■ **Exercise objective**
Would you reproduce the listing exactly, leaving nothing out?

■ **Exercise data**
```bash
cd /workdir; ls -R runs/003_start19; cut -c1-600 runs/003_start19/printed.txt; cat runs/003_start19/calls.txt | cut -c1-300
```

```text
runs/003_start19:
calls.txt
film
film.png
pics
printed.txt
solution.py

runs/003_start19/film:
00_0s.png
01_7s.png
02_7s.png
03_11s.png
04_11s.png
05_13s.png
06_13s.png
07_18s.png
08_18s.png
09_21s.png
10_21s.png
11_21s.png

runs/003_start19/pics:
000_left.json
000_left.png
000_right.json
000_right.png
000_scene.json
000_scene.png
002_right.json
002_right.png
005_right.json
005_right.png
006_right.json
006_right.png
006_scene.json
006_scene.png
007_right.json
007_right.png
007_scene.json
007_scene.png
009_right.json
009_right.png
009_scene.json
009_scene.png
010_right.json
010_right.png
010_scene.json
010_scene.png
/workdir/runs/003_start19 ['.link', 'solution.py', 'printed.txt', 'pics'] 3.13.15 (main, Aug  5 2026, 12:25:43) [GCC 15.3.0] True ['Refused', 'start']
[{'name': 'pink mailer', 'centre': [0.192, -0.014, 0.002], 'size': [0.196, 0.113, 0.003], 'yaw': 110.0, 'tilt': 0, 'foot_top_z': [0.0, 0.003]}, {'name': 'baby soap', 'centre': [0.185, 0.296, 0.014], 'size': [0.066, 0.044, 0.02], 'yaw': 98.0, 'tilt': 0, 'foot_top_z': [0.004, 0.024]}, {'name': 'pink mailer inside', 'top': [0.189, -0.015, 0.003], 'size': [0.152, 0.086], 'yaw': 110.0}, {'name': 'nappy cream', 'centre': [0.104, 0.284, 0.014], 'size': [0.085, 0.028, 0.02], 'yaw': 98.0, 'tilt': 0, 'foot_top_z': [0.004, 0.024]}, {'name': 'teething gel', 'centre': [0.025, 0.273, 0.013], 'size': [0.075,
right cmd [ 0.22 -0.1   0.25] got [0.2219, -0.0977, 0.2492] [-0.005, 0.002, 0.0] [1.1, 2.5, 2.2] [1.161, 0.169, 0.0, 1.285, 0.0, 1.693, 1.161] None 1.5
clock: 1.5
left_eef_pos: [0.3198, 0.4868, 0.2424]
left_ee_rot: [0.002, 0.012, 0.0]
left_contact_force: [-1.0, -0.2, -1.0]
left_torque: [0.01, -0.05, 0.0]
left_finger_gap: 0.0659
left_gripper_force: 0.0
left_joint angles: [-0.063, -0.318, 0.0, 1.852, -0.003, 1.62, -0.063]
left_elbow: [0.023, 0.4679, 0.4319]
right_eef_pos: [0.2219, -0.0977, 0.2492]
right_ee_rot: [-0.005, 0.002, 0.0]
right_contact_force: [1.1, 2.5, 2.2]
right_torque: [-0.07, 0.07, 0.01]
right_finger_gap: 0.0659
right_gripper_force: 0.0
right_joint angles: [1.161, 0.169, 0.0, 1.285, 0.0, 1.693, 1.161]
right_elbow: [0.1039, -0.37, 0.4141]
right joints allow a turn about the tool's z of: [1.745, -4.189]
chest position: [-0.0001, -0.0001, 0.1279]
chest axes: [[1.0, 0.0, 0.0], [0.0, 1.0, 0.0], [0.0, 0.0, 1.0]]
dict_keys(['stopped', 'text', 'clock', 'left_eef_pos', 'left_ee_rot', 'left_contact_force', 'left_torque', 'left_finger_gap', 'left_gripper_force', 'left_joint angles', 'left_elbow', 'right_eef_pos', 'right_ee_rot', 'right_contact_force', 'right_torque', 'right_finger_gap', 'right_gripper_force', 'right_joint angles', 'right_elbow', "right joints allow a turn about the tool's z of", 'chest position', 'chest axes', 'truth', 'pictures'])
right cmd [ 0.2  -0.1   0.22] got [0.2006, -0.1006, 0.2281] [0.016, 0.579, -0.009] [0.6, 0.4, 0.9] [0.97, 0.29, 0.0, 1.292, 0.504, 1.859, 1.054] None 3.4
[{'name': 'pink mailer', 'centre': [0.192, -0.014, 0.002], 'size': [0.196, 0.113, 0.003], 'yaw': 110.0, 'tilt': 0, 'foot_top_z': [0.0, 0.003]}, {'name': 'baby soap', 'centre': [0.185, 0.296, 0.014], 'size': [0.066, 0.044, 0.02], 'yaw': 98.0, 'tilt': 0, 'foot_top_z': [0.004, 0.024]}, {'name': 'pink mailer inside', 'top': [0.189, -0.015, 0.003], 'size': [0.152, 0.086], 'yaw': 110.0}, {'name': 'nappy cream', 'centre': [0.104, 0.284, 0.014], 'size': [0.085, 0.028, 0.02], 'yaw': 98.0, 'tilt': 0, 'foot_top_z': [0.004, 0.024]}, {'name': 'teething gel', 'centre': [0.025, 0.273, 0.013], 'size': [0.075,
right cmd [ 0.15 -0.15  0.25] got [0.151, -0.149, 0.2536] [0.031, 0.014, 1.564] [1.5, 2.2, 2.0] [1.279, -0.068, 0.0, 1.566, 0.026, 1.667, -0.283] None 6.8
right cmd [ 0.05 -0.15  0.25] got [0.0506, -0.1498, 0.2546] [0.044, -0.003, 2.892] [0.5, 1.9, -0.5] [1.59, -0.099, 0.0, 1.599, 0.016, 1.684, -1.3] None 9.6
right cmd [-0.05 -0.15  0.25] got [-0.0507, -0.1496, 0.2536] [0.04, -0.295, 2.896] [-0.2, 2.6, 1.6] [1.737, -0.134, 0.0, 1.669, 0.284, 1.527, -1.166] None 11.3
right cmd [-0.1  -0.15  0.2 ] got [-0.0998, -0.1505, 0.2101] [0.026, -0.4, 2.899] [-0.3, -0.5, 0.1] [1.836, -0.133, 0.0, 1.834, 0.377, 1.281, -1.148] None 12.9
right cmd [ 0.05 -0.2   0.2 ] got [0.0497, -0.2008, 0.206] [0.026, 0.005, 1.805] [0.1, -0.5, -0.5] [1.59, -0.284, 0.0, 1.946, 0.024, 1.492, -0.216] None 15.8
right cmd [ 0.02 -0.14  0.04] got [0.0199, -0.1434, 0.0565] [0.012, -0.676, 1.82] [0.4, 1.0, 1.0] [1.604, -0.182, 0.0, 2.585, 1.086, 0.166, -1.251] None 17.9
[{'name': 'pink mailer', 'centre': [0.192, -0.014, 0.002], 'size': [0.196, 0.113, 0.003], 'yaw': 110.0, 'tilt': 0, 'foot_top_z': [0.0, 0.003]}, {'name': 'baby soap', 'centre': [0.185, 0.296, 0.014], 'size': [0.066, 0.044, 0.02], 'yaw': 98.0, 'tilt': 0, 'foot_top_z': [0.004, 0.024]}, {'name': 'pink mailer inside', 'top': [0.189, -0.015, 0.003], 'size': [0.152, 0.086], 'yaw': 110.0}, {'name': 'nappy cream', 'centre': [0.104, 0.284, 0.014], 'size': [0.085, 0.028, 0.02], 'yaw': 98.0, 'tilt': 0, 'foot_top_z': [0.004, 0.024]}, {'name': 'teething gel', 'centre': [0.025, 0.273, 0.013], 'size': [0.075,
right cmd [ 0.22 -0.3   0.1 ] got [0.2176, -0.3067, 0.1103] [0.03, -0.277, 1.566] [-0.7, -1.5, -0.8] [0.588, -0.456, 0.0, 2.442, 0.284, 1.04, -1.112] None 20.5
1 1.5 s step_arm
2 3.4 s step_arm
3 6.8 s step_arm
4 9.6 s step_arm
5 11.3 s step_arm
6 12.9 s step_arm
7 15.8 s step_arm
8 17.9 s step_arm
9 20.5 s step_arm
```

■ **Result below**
```bash
cd /workdir; ls -R runs/003_start19; cut -c1-600 runs/003_start19/printed.txt; cat runs/003_start19/calls.txt | cut -c1-300
```

```text
runs/003_start19:
calls.txt
film
film.png
pics
printed.txt
solution.py

runs/003_start19/film:
00_0s.png
01_7s.png
02_7s.png
03_11s.png
04_11s.png
05_13s.png
06_13s.png
07_18s.png
08_18s.png
09_21s.png
10_21s.png
11_21s.png

runs/003_start19/pics:
000_left.json
000_left.png
000_right.json
000_right.png
000_scene.json
000_scene.png
002_right.json
002_right.png
005_right.json
005_right.png
006_right.json
006_right.png
006_scene.json
006_scene.png
007_right.json
007_right.png
007_scene.json
007_scene.png
009_right.json
009_right.png
009_scene.json
009_scene.png
010_right.json
010_right.png
010_scene.json
010_scene.png
/workdir/runs/003_start19 ['.link', 'solution.py', 'printed.txt', 'pics'] 3.13.15 (main, Aug  5 2026, 12:25:43) [GCC 15.3.0] True ['Refused', 'start']
[{'name': 'pink mailer', 'centre': [0.192, -0.014, 0.002], 'size': [0.196, 0.113, 0.003], 'yaw': 110.0, 'tilt': 0, 'foot_top_z': [0.0, 0.003]}, {'name': 'baby soap', 'centre': [0.185, 0.296, 0.014], 'size': [0.066, 0.044, 0.02], 'yaw': 98.0, 'tilt': 0, 'foot_top_z': [0.004, 0.024]}, {'name': 'pink mailer inside', 'top': [0.189, -0.015, 0.003], 'size': [0.152, 0.086], 'yaw': 110.0}, {'name': 'nappy cream', 'centre': [0.104, 0.284, 0.014], 'size': [0.085, 0.028, 0.02], 'yaw': 98.0, 'tilt': 0, 'foot_top_z': [0.004, 0.024]}, {'name': 'teething gel', 'centre': [0.025, 0.273, 0.013], 'size': [0.075,
right cmd [ 0.22 -0.1   0.25] got [0.2219, -0.0977, 0.2492] [-0.005, 0.002, 0.0] [1.1, 2.5, 2.2] [1.161, 0.169, 0.0, 1.285, 0.0, 1.693, 1.161] None 1.5
clock: 1.5
left_eef_pos: [0.3198, 0.4868, 0.2424]
left_ee_rot: [0.002, 0.012, 0.0]
left_contact_force: [-1.0, -0.2, -1.0]
left_torque: [0.01, -0.05, 0.0]
left_finger_gap: 0.0659
left_gripper_force: 0.0
left_joint angles: [-0.063, -0.318, 0.0, 1.852, -0.003, 1.62, -0.063]
left_elbow: [0.023, 0.4679, 0.4319]
right_eef_pos: [0.2219, -0.0977, 0.2492]
right_ee_rot: [-0.005, 0.002, 0.0]
right_contact_force: [1.1, 2.5, 2.2]
right_torque: [-0.07, 0.07, 0.01]
right_finger_gap: 0.0659
right_gripper_force: 0.0
right_joint angles: [1.161, 0.169, 0.0, 1.285, 0.0, 1.693, 1.161]
right_elbow: [0.1039, -0.37, 0.4141]
right joints allow a turn about the tool's z of: [1.745, -4.189]
chest position: [-0.0001, -0.0001, 0.1279]
chest axes: [[1.0, 0.0, 0.0], [0.0, 1.0, 0.0], [0.0, 0.0, 1.0]]
dict_keys(['stopped', 'text', 'clock', 'left_eef_pos', 'left_ee_rot', 'left_contact_force', 'left_torque', 'left_finger_gap', 'left_gripper_force', 'left_joint angles', 'left_elbow', 'right_eef_pos', 'right_ee_rot', 'right_contact_force', 'right_torque', 'right_finger_gap', 'right_gripper_force', 'right_joint angles', 'right_elbow', "right joints allow a turn about the tool's z of", 'chest position', 'chest axes', 'truth', 'pictures'])
right cmd [ 0.2  -0.1   0.22] got [0.2006, -0.1006, 0.2281] [0.016, 0.579, -0.009] [0.6, 0.4, 0.9] [0.97, 0.29, 0.0, 1.292, 0.504, 1.859, 1.054] None 3.4
[{'name': 'pink mailer', 'centre': [0.192, -0.014, 0.002], 'size': [0.196, 0.113, 0.003], 'yaw': 110.0, 'tilt': 0, 'foot_top_z': [0.0, 0.003]}, {'name': 'baby soap', 'centre': [0.185, 0.296, 0.014], 'size': [0.066, 0.044, 0.02], 'yaw': 98.0, 'tilt': 0, 'foot_top_z': [0.004, 0.024]}, {'name': 'pink mailer inside', 'top': [0.189, -0.015, 0.003], 'size': [0.152, 0.086], 'yaw': 110.0}, {'name': 'nappy cream', 'centre': [0.104, 0.284, 0.014], 'size': [0.085, 0.028, 0.02], 'yaw': 98.0, 'tilt': 0, 'foot_top_z': [0.004, 0.024]}, {'name': 'teething gel', 'centre': [0.025, 0.273, 0.013], 'size': [0.075,
right cmd [ 0.15 -0.15  0.25] got [0.151, -0.149, 0.2536] [0.031, 0.014, 1.564] [1.5, 2.2, 2.0] [1.279, -0.068, 0.0, 1.566, 0.026, 1.667, -0.283] None 6.8
right cmd [ 0.05 -0.15  0.25] got [0.0506, -0.1498, 0.2546] [0.044, -0.003, 2.892] [0.5, 1.9, -0.5] [1.59, -0.099, 0.0, 1.599, 0.016, 1.684, -1.3] None 9.6
right cmd [-0.05 -0.15  0.25] got [-0.0507, -0.1496, 0.2536] [0.04, -0.295, 2.896] [-0.2, 2.6, 1.6] [1.737, -0.134, 0.0, 1.669, 0.284, 1.527, -1.166] None 11.3
right cmd [-0.1  -0.15  0.2 ] got [-0.0998, -0.1505, 0.2101] [0.026, -0.4, 2.899] [-0.3, -0.5, 0.1] [1.836, -0.133, 0.0, 1.834, 0.377, 1.281, -1.148] None 12.9
right cmd [ 0.05 -0.2   0.2 ] got [0.0497, -0.2008, 0.206] [0.026, 0.005, 1.805] [0.1, -0.5, -0.5] [1.59, -0.284, 0.0, 1.946, 0.024, 1.492, -0.216] None 15.8
right cmd [ 0.02 -0.14  0.04] got [0.0199, -0.1434, 0.0565] [0.012, -0.676, 1.82] [0.4, 1.0, 1.0] [1.604, -0.182, 0.0, 2.585, 1.086, 0.166, -1.251] None 17.9
[{'name': 'pink mailer', 'centre': [0.192, -0.014, 0.002], 'size': [0.196, 0.113, 0.003], 'yaw': 110.0, 'tilt': 0, 'foot_top_z': [0.0, 0.003]}, {'name': 'baby soap', 'centre': [0.185, 0.296, 0.014], 'size': [0.066, 0.044, 0.02], 'yaw': 98.0, 'tilt': 0, 'foot_top_z': [0.004, 0.024]}, {'name': 'pink mailer inside', 'top': [0.189, -0.015, 0.003], 'size': [0.152, 0.086], 'yaw': 110.0}, {'name': 'nappy cream', 'centre': [0.104, 0.284, 0.014], 'size': [0.085, 0.028, 0.02], 'yaw': 98.0, 'tilt': 0, 'foot_top_z': [0.004, 0.024]}, {'name': 'teething gel', 'centre': [0.025, 0.273, 0.013], 'size': [0.075,
right cmd [ 0.22 -0.3   0.1 ] got [0.2176, -0.3067, 0.1103] [0.03, -0.277, 1.566] [-0.7, -1.5, -0.8] [0.588, -0.456, 0.0, 2.442, 0.284, 1.04, -1.112] None 20.5
1 1.5 s step_arm
2 3.4 s step_arm
3 6.8 s step_arm
4 9.6 s step_arm
5 11.3 s step_arm
6 12.9 s step_arm
7 15.8 s step_arm
8 17.9 s step_arm
9 20.5 s step_arm
```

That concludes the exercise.